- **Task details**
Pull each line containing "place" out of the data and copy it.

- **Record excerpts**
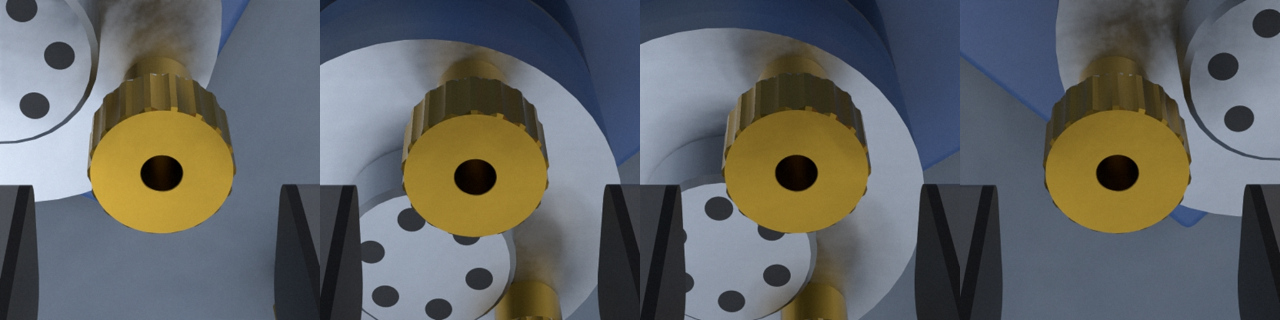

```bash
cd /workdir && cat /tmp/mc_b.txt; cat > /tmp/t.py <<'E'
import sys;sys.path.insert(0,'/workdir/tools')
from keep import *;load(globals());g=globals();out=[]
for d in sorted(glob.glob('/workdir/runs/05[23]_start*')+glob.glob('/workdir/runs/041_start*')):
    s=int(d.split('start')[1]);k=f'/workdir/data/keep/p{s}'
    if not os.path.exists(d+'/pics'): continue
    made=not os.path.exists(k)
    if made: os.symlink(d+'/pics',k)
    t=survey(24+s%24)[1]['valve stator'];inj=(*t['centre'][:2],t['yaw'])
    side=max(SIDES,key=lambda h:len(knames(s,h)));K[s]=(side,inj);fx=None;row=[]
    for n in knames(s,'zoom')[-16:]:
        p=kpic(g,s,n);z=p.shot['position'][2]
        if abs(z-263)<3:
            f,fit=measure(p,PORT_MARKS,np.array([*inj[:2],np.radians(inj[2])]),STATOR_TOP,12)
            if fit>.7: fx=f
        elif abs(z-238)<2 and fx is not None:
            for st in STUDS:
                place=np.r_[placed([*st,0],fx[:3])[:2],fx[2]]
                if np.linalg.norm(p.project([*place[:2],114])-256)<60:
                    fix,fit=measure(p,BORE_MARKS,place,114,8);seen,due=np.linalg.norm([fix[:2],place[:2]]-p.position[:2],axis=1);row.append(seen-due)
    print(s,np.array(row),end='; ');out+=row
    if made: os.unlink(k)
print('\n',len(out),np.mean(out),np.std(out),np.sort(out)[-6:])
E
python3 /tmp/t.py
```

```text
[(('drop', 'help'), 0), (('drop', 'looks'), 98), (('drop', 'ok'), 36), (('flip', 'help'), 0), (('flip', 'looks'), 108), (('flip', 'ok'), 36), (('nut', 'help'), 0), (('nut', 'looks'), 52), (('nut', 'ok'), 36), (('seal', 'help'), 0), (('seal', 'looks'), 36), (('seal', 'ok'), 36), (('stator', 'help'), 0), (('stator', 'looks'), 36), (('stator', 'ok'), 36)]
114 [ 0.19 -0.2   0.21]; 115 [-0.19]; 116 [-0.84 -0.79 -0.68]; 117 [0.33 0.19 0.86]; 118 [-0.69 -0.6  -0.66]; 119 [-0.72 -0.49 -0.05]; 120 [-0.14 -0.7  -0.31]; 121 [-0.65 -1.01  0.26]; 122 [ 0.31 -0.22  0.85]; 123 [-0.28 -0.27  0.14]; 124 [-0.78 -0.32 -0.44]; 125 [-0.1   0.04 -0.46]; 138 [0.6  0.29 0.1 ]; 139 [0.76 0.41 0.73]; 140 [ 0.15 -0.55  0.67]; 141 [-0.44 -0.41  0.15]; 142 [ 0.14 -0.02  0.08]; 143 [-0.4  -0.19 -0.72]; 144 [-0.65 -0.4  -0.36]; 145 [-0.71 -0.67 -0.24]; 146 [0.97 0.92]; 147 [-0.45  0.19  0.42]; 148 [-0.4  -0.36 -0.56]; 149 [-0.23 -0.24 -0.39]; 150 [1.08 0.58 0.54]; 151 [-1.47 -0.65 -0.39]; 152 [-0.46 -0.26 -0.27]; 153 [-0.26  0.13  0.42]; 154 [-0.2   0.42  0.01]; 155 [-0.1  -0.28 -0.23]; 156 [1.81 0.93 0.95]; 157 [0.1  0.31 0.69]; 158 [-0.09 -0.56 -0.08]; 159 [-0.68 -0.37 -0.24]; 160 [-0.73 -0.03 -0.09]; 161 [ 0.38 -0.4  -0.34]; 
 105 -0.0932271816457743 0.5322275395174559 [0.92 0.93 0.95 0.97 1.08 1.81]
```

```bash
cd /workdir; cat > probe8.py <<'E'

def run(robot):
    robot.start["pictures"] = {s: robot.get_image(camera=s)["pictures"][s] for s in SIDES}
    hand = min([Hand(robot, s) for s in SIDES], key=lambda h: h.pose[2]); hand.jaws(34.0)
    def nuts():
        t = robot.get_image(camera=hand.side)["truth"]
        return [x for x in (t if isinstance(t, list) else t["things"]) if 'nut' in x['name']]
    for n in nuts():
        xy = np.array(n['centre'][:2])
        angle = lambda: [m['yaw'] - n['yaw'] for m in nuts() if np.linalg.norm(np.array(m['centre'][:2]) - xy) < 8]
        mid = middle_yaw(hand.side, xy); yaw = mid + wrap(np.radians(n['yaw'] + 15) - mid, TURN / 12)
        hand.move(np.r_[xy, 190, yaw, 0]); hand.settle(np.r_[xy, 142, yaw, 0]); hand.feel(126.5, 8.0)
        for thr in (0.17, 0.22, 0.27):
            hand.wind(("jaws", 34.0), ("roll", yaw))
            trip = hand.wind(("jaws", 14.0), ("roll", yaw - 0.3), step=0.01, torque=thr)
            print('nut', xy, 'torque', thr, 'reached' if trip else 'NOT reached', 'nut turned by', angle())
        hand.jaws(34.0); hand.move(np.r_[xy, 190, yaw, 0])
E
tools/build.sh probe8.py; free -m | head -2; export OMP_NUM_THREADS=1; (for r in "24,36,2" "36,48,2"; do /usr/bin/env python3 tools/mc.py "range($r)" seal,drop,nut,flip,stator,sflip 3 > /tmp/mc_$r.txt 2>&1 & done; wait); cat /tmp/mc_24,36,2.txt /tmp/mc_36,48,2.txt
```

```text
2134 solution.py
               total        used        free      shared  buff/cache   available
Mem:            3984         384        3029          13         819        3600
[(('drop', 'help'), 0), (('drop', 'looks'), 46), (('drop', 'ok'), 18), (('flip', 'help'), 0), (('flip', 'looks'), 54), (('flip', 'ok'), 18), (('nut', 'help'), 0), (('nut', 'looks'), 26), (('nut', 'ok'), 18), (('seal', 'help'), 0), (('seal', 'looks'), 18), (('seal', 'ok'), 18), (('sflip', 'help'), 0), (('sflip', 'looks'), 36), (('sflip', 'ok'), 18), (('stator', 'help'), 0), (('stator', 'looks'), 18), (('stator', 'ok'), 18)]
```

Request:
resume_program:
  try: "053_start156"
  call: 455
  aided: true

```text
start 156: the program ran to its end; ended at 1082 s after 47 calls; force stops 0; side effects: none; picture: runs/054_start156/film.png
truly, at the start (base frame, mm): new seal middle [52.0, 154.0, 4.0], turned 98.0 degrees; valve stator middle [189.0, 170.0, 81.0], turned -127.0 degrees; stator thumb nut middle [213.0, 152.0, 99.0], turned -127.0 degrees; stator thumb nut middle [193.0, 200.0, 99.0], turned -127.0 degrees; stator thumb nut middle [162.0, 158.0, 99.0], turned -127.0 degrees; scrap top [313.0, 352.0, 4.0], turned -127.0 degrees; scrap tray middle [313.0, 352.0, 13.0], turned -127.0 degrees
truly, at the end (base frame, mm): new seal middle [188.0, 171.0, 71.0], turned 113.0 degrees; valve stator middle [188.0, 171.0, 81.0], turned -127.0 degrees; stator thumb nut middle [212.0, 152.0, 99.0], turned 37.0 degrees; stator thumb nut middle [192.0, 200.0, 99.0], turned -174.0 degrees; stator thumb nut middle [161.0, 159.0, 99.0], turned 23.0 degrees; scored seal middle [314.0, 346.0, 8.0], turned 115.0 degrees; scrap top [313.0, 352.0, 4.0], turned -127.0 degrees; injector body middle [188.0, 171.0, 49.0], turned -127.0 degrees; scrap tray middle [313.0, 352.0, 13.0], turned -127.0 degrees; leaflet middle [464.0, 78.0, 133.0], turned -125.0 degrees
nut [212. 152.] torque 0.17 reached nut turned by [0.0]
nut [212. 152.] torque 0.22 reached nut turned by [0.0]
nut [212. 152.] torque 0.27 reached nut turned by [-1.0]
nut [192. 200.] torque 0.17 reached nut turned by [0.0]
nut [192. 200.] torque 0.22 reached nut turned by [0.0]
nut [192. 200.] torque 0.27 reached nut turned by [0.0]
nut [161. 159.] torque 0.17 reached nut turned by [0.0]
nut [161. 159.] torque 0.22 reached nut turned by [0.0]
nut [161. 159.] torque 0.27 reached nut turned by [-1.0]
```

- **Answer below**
                place=np.r_[placed([*st,0],fx[:3])[:2],fx[2]]
                if np.linalg.norm(p.project([*place[:2],114])-256)<60:
                    fix,fit=measure(p,BORE_MARKS,place,114,8);seen,due=np.linalg.norm([fix[:2],place[:2]]-p.position[:2],axis=1);row.append(seen-due)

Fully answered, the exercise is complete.